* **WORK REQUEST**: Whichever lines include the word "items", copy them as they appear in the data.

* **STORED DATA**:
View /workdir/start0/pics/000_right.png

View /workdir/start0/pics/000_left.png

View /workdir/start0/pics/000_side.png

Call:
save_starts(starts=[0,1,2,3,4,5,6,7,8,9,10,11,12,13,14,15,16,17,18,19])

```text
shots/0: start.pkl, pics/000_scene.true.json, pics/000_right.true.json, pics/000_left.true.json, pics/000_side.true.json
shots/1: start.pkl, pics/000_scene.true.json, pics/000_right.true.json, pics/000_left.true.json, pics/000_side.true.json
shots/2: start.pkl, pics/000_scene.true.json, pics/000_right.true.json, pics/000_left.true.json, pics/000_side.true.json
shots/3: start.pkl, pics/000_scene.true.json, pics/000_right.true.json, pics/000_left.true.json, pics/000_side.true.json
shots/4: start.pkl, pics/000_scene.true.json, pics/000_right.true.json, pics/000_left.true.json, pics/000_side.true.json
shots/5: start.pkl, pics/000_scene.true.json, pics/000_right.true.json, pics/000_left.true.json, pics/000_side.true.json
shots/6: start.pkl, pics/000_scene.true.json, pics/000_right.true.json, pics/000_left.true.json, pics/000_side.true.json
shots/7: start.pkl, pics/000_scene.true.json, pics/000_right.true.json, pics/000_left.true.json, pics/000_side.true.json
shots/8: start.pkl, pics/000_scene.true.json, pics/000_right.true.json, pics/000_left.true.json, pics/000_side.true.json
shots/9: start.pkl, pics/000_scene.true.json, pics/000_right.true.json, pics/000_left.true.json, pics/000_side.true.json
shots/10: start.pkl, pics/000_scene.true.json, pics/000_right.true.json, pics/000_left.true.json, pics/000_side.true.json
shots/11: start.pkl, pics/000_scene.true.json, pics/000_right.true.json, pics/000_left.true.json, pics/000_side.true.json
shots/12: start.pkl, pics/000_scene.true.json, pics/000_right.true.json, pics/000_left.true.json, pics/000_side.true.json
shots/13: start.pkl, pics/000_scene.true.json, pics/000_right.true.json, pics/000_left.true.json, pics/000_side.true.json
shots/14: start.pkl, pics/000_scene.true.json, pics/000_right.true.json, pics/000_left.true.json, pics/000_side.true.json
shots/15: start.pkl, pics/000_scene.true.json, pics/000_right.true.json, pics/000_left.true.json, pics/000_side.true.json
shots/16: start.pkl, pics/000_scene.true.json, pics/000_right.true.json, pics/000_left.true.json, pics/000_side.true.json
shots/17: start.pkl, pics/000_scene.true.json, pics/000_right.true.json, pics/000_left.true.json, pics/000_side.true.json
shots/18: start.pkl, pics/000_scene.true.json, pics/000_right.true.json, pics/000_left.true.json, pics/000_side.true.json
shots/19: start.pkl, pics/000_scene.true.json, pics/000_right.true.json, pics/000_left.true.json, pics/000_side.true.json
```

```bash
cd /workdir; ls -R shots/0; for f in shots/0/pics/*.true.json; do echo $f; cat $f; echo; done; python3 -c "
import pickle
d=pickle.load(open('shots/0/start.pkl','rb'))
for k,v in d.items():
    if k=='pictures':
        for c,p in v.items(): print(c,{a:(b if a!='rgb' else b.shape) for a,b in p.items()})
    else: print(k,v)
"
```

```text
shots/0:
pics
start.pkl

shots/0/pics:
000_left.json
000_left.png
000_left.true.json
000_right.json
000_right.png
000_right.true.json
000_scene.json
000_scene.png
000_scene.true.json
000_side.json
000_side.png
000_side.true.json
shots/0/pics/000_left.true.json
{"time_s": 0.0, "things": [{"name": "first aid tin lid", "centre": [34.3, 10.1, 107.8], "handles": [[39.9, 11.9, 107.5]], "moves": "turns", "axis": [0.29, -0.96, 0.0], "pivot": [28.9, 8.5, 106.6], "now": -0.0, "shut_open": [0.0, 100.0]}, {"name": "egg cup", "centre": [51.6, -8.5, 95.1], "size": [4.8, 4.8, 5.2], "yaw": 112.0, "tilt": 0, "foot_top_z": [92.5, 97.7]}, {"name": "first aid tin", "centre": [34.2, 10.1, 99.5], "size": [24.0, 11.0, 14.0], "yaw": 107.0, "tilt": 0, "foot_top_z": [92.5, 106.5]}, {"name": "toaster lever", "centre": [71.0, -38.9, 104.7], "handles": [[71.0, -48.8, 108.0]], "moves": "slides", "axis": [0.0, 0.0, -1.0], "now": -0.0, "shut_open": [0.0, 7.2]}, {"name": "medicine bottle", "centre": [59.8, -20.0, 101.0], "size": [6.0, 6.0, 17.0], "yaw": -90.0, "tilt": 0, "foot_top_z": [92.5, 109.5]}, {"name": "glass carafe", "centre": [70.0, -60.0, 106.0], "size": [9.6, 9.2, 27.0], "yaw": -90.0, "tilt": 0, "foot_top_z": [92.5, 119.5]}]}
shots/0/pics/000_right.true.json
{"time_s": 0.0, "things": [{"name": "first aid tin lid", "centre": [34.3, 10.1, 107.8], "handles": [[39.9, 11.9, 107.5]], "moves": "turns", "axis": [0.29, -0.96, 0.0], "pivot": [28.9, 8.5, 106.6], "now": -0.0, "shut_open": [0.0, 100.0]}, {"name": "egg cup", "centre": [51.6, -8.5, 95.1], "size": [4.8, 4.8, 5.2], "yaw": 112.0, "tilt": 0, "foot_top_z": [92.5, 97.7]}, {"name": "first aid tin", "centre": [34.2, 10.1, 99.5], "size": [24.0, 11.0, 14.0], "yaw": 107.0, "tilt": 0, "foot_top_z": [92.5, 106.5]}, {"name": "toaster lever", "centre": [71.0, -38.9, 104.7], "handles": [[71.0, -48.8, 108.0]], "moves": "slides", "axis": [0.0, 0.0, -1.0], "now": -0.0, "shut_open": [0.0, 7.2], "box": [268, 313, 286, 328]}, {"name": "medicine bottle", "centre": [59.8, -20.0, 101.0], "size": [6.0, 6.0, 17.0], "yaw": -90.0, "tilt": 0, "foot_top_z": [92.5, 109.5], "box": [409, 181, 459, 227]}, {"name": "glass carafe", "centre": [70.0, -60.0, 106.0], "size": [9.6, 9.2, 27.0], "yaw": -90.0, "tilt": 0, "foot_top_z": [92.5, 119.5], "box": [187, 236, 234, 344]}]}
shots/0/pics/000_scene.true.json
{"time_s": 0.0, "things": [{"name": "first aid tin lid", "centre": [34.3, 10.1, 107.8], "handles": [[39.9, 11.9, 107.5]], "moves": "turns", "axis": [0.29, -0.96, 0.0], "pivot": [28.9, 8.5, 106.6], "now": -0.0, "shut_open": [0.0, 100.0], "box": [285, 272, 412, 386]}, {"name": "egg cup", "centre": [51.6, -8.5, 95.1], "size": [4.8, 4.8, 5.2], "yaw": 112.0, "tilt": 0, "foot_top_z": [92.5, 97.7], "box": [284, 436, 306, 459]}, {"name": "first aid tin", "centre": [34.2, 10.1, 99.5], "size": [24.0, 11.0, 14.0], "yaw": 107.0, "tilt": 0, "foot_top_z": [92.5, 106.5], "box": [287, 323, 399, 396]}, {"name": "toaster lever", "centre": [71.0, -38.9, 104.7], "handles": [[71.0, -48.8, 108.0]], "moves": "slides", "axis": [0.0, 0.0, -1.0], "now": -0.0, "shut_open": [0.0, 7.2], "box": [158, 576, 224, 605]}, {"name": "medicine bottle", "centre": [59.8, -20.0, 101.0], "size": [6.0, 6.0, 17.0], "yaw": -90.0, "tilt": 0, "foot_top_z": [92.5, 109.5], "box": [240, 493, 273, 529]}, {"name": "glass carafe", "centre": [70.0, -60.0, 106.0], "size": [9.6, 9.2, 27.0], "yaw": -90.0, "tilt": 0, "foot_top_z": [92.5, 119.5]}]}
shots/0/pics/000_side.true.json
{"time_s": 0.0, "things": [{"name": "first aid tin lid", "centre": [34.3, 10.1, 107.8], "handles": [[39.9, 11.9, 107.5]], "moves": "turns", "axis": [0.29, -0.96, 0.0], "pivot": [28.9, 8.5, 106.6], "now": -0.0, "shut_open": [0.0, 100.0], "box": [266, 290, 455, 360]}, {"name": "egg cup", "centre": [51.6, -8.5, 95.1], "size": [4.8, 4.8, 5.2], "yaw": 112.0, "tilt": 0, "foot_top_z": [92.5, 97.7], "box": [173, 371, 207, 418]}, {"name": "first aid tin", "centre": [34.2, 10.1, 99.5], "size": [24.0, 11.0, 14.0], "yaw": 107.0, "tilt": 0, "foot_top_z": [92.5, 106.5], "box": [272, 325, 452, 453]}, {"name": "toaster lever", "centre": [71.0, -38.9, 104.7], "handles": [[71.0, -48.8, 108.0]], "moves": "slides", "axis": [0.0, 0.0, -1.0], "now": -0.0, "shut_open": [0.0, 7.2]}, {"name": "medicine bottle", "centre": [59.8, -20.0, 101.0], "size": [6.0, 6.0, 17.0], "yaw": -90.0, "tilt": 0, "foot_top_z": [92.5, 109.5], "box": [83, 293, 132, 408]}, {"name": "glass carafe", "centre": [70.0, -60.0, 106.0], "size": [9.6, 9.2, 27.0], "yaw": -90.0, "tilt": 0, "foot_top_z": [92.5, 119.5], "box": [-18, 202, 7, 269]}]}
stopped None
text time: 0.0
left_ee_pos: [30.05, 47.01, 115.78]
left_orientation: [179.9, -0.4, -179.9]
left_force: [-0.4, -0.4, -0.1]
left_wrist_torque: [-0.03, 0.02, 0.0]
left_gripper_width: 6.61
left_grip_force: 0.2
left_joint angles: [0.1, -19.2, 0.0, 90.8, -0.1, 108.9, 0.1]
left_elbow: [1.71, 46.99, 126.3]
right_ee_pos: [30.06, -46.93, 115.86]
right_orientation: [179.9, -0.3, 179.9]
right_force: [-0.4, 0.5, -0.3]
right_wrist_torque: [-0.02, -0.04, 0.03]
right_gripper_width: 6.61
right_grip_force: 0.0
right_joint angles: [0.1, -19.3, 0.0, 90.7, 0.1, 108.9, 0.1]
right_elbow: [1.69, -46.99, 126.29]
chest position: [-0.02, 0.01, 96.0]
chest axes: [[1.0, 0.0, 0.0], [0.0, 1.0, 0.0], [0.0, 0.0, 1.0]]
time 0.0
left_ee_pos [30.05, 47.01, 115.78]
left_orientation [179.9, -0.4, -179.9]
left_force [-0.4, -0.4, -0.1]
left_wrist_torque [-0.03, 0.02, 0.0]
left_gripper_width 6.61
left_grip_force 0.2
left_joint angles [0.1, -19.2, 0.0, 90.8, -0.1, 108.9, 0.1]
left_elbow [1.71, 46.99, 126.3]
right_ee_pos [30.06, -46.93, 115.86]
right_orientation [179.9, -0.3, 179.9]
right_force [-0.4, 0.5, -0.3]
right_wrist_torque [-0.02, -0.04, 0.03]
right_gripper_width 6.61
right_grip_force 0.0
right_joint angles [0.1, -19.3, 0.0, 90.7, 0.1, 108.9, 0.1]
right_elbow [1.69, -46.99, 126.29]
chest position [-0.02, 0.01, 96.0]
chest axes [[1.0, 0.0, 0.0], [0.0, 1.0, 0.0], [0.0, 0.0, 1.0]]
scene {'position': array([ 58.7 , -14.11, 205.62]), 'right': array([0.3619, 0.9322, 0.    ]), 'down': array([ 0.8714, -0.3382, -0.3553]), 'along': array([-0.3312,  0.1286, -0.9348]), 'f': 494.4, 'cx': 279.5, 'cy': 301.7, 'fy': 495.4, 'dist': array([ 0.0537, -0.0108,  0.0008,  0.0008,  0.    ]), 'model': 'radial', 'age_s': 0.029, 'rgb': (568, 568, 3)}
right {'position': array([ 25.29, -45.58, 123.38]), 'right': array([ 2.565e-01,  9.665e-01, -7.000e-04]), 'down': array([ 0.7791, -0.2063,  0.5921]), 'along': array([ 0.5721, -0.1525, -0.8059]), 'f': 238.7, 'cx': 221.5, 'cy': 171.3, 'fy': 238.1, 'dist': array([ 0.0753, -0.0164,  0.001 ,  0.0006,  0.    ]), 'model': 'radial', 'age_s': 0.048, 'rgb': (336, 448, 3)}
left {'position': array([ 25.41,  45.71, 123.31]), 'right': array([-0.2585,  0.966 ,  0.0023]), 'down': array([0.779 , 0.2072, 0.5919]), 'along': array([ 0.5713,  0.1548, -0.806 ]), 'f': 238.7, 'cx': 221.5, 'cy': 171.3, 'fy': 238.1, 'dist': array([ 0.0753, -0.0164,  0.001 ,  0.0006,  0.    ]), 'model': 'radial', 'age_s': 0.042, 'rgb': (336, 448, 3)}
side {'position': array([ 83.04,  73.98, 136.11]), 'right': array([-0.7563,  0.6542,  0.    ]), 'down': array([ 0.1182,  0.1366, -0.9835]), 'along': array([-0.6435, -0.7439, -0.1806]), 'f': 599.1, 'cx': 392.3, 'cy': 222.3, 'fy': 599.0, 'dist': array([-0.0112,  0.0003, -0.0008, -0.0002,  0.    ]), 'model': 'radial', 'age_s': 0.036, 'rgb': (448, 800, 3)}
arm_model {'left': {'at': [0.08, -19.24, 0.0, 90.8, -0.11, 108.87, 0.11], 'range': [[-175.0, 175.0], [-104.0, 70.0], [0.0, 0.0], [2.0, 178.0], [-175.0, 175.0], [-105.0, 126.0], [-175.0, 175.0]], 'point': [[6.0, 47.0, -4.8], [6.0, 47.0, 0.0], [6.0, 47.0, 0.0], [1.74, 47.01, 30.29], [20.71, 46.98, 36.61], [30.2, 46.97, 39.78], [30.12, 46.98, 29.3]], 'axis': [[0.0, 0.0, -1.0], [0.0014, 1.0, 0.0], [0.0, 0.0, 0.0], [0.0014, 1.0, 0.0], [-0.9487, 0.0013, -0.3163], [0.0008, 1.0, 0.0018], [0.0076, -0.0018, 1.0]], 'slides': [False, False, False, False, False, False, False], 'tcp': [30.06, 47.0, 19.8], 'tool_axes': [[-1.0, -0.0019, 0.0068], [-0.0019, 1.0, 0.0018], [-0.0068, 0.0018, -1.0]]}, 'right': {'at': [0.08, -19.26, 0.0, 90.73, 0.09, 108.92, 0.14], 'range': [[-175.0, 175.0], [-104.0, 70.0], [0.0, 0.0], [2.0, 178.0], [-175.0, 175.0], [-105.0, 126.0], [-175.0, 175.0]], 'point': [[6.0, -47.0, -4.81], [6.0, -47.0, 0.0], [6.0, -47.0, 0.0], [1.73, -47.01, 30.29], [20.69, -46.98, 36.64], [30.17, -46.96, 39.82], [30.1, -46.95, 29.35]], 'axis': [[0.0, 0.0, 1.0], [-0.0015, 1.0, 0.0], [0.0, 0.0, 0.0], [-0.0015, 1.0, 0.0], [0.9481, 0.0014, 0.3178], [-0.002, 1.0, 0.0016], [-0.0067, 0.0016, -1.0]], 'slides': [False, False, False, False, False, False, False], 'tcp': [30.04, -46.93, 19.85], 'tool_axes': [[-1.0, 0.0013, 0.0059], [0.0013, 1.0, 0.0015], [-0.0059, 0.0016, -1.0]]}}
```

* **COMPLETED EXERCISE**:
for k,v in d.items():
        for c,p in v.items(): print(c,{a:(b if a!='rgb' else b.shape) for a,b in p.items()})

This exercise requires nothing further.